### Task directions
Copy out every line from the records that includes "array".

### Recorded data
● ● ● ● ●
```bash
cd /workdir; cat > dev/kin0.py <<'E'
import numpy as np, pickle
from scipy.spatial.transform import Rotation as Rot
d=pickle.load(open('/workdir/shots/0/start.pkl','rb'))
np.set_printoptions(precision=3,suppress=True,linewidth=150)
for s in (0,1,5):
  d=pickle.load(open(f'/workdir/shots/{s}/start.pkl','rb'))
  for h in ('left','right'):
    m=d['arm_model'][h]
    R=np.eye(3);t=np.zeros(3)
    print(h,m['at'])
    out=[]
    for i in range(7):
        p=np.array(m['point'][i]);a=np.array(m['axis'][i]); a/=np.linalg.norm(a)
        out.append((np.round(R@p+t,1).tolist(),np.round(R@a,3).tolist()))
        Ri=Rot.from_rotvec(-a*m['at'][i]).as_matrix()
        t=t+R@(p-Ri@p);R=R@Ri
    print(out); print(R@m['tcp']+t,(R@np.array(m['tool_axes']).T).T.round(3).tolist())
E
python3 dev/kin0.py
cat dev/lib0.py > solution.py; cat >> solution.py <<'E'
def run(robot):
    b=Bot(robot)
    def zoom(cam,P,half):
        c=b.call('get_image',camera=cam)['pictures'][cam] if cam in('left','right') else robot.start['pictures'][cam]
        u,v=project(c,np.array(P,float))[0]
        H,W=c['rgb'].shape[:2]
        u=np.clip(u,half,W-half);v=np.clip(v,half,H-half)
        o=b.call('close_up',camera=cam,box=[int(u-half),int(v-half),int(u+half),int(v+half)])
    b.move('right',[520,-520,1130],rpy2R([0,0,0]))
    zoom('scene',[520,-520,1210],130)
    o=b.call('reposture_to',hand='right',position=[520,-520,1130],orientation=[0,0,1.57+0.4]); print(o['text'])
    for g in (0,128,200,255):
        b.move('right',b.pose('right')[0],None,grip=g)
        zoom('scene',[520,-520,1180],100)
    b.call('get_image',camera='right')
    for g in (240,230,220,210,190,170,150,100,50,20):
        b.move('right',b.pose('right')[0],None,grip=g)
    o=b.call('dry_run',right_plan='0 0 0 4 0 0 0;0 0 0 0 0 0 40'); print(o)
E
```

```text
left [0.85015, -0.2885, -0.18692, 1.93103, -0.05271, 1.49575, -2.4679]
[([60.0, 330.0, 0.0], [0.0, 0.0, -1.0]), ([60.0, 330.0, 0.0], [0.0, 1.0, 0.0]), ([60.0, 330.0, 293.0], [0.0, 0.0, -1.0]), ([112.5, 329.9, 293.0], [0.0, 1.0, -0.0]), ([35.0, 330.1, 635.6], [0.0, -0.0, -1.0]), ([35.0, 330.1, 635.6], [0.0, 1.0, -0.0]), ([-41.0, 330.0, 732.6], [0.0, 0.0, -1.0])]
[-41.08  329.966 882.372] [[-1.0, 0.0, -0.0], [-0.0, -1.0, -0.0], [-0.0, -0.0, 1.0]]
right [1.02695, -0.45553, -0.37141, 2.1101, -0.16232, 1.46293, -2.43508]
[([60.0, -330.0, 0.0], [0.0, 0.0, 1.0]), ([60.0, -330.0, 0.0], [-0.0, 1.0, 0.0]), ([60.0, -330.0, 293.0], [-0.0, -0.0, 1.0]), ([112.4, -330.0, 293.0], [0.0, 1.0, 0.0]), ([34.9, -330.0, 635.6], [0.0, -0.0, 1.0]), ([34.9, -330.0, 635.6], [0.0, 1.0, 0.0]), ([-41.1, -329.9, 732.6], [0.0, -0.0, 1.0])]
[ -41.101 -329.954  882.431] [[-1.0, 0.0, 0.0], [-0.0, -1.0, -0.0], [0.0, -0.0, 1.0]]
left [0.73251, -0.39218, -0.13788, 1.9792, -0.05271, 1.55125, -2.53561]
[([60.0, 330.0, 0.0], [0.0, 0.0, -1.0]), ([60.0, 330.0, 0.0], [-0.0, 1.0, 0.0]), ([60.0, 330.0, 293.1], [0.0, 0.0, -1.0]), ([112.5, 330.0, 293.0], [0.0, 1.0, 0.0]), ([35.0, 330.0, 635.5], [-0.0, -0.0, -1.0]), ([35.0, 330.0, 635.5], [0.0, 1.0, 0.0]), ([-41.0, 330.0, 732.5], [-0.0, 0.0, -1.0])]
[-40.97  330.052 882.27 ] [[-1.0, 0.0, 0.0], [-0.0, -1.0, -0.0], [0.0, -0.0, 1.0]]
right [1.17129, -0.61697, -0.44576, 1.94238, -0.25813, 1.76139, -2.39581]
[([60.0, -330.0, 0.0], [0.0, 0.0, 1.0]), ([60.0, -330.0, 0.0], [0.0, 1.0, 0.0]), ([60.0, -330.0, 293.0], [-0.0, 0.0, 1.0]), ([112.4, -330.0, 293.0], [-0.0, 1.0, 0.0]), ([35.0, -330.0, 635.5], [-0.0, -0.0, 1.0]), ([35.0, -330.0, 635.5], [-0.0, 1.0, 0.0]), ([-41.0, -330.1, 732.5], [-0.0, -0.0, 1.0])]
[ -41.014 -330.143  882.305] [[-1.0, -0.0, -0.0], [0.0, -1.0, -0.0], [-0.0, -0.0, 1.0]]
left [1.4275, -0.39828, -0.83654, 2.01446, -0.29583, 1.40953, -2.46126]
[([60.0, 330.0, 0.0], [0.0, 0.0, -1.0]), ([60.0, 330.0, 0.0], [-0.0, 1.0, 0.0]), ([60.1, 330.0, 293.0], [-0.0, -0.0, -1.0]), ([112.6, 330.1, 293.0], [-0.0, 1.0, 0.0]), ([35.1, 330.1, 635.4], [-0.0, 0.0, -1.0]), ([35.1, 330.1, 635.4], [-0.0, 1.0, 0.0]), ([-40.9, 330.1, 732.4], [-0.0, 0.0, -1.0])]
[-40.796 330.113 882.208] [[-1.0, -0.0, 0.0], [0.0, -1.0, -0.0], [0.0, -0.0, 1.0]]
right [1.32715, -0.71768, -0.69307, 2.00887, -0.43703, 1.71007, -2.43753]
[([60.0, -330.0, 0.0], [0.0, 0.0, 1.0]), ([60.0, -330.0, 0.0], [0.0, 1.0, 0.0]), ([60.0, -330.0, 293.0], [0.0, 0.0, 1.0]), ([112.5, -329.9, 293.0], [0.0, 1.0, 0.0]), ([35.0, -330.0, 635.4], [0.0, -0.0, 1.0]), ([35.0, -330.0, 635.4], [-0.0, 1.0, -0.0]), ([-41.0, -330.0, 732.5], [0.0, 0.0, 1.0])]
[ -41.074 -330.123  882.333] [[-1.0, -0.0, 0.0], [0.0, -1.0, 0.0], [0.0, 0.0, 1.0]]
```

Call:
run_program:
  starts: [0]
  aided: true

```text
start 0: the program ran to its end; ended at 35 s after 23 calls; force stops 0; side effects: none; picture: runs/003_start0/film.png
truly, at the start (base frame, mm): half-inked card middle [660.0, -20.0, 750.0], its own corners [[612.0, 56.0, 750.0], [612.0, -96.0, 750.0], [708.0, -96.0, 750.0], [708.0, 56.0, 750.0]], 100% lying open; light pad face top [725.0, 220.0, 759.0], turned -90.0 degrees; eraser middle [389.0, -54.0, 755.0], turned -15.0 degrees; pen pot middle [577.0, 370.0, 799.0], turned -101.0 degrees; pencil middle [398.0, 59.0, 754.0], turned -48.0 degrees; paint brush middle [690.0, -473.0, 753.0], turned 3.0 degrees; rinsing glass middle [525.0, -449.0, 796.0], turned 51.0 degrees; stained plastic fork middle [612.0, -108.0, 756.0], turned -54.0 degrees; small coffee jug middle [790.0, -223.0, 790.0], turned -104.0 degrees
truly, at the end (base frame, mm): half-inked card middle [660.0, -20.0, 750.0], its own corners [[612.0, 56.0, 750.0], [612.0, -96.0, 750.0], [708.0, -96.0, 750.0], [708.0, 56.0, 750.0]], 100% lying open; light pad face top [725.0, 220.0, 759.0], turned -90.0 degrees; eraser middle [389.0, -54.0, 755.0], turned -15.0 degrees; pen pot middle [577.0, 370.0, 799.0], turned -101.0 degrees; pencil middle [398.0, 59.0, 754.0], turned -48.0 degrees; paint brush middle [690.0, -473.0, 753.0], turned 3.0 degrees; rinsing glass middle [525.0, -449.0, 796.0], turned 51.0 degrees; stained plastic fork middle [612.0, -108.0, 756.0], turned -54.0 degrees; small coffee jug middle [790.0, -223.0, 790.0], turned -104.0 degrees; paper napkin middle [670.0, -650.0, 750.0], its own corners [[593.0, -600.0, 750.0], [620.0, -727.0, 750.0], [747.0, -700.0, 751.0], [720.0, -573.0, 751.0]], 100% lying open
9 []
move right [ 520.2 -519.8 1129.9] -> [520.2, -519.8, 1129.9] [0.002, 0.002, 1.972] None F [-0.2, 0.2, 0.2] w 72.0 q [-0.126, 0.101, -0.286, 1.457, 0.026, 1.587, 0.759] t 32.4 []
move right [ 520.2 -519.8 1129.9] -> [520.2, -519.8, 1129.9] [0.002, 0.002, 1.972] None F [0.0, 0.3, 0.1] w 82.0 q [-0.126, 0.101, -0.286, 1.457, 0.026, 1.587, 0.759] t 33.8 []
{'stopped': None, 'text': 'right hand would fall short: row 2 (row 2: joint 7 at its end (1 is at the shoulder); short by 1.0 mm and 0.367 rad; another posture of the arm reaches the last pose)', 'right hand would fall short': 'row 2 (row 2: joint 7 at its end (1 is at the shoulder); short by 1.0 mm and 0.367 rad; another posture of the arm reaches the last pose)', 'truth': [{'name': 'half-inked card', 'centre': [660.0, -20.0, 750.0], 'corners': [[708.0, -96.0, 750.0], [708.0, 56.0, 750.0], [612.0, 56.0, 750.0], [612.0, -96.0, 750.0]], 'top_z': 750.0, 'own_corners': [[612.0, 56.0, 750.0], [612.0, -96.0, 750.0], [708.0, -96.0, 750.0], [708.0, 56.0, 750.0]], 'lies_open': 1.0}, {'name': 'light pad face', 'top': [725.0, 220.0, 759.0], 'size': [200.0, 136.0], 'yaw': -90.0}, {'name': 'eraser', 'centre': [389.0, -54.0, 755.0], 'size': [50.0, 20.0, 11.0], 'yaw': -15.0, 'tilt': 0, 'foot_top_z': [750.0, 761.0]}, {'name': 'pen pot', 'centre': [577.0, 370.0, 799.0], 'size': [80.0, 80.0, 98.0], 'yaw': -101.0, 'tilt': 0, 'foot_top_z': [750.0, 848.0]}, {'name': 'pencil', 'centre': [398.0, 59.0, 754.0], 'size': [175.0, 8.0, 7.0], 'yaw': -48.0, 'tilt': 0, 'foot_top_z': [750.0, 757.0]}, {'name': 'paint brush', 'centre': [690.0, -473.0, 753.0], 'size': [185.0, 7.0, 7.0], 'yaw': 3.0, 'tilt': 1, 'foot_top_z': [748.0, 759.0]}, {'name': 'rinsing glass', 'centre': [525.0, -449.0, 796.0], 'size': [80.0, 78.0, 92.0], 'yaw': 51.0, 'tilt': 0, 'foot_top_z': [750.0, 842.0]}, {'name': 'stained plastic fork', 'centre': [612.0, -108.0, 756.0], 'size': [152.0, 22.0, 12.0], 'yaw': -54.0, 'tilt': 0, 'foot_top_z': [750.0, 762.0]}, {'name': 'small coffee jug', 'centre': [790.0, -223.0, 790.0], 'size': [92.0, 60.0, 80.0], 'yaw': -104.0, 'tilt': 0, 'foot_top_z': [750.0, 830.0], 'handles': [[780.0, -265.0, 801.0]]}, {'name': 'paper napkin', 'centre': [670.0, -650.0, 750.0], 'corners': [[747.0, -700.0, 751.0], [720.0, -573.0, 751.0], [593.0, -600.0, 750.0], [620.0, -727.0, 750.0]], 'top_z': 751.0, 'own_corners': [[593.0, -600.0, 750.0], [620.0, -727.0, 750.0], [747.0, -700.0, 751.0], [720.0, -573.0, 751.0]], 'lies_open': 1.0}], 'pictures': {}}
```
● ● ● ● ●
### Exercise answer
        p=np.array(m['point'][i]);a=np.array(m['axis'][i]); a/=np.linalg.norm(a)
    print(out); print(R@m['tcp']+t,(R@np.array(m['tool_axes']).T).T.round(3).tolist())
        u,v=project(c,np.array(P,float))[0]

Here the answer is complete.